Nesse contexto, a imunização é amplamente reconhecida como uma das intervenções de saúde pública mais eficazes e eficientes, não apenas para a prevenção de doenças infecciosas, mas também como uma ferramenta vital para fortalecer a capacidade de saúde individual ao longo da vida3. Por isso, o cronograma de vacinação é atualmente uma das principais estratégias de saúde pensando nessa evolução da pirâmide etária3. Dentro da já citada Década do Envelhecimento Saudável – em conjunto com outras diretrizes –, a OMS orienta que um programa adequado de imunização ao longo da vida deve ser implantado pelos países.4

E são vários os motivos para isso. Pesquisadores da Universidade de Bolonha, na Itália, em estudo publicado em 2022 no periódico Vaccines, afirmaram que adotar a vacinação em políticas de prevenção, em conjunto com fatores como alimentação, atividades físicas e fim do tabagismo, é uma forma de fazer um ataque duplo: as vacinas atuam tanto para prevenir doenças infecciosas como no sentido de treinar a plasticidade e resiliência do sistema imune.3

Além dos benefícios diretos à saúde, a vacinação em adultos traria ainda impactos econômicos, segundo artigo de Michael Hodin, CEO da Coalizão Global sobre Envelhecimento, publicado no portal Behind the Science Magazine, da GSK9: “As doenças evitáveis por vacinação impõem custos médicos e econômicos significativos – só os Estados Unidos gastam até US$ 9 bilhões por ano em custos médicos diretos relacionados com o tratamento e para cobrir as perdas de produtividade resultantes de doenças evitáveis por vacinação e suas complicações.”

Futuro depende de olhar para a velhice

Dentro de todo esse contexto, para que o futuro seja marcado pela qualidade de vida, é preciso investir hoje em iniciativas que entendam com mais profundidade os processos relacionados ao envelhecimento. E esse movimento já começou. Graças aos avanços tecnológicos, pesquisas nas áreas de genômica, novas abordagens para desenvolvimento de vacinas, neurociência, terapias celulares e monitoramento remoto e passivo têm sido impulsionadas e vêm abrindo novos caminhos de potenciais contribuições para uma longevidade saudável.10

Em 2021, um artigo publicado na Nature Aging destacou o aumento de estudos multidisciplinares sobre o envelhecimento e os benefícios que tal tendência apresenta para o desenvolvimento da própria ciência.
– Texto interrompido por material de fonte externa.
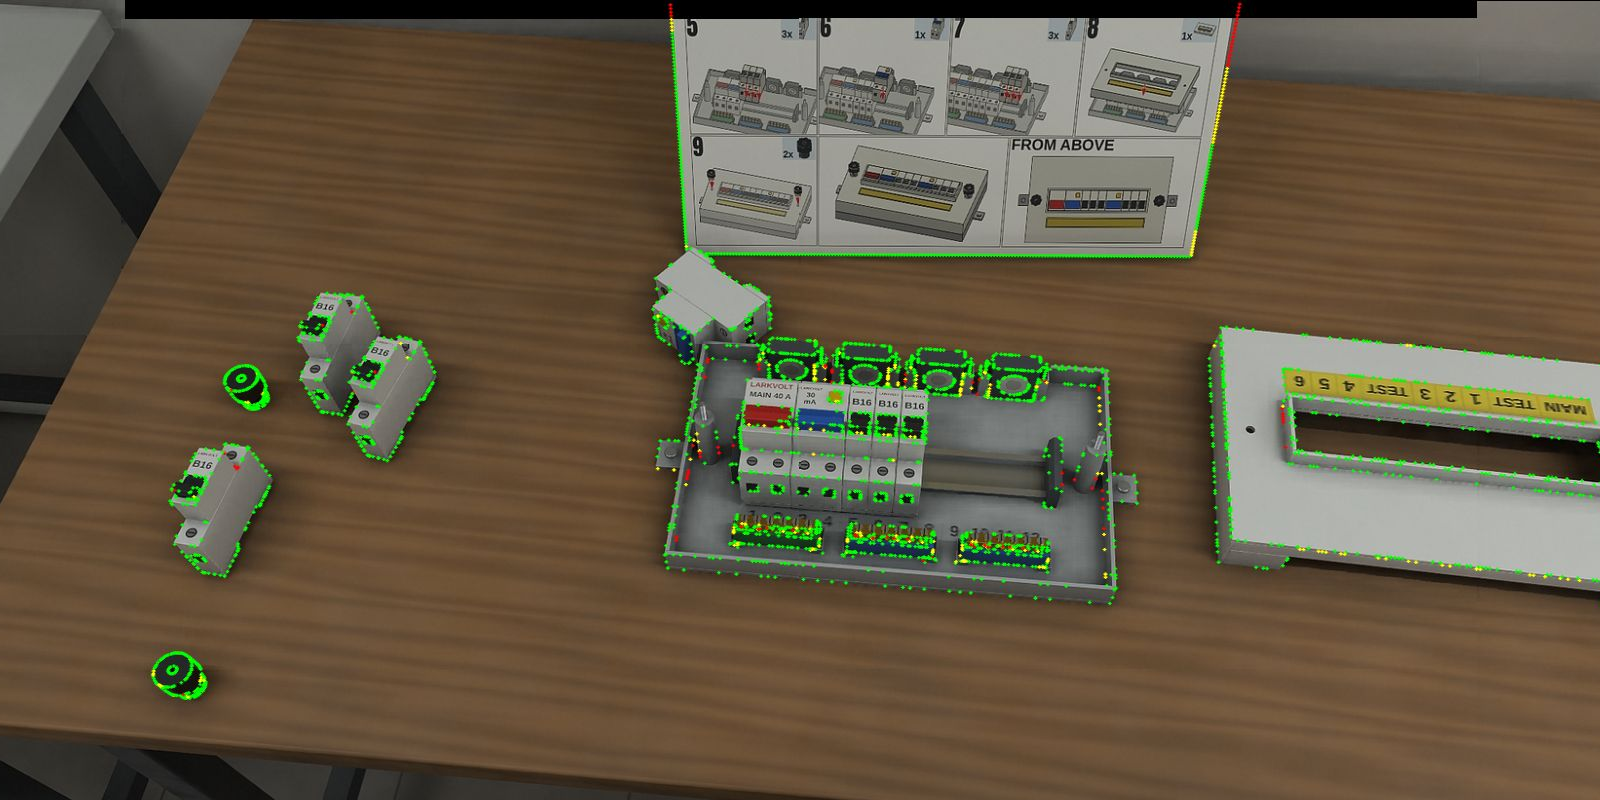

O mesmo texto destaca, contudo, que é preciso observar, ao longo das investigações, o impacto das desigualdades sociais na expectativa de vida dos países em desenvolvimento e como os determinantes sociais – tema também aquecido nas mesas de discussão sobre saúde – refletem na qualidade desse envelhecimento.10

Zatz resume a importância de se olhar para o futuro a partir dos mais velhos ao lembrar de uma troca de correspondência com uma pessoa que se deparou com seu artigo sobre o porquê estudar a genética de pessoas idosas. “Se quer saber sobre o seu genoma, guarde o DNA dos seus avós, das pessoas mais velhas da sua família. Eles podem ser muito úteis para algumas respostas.”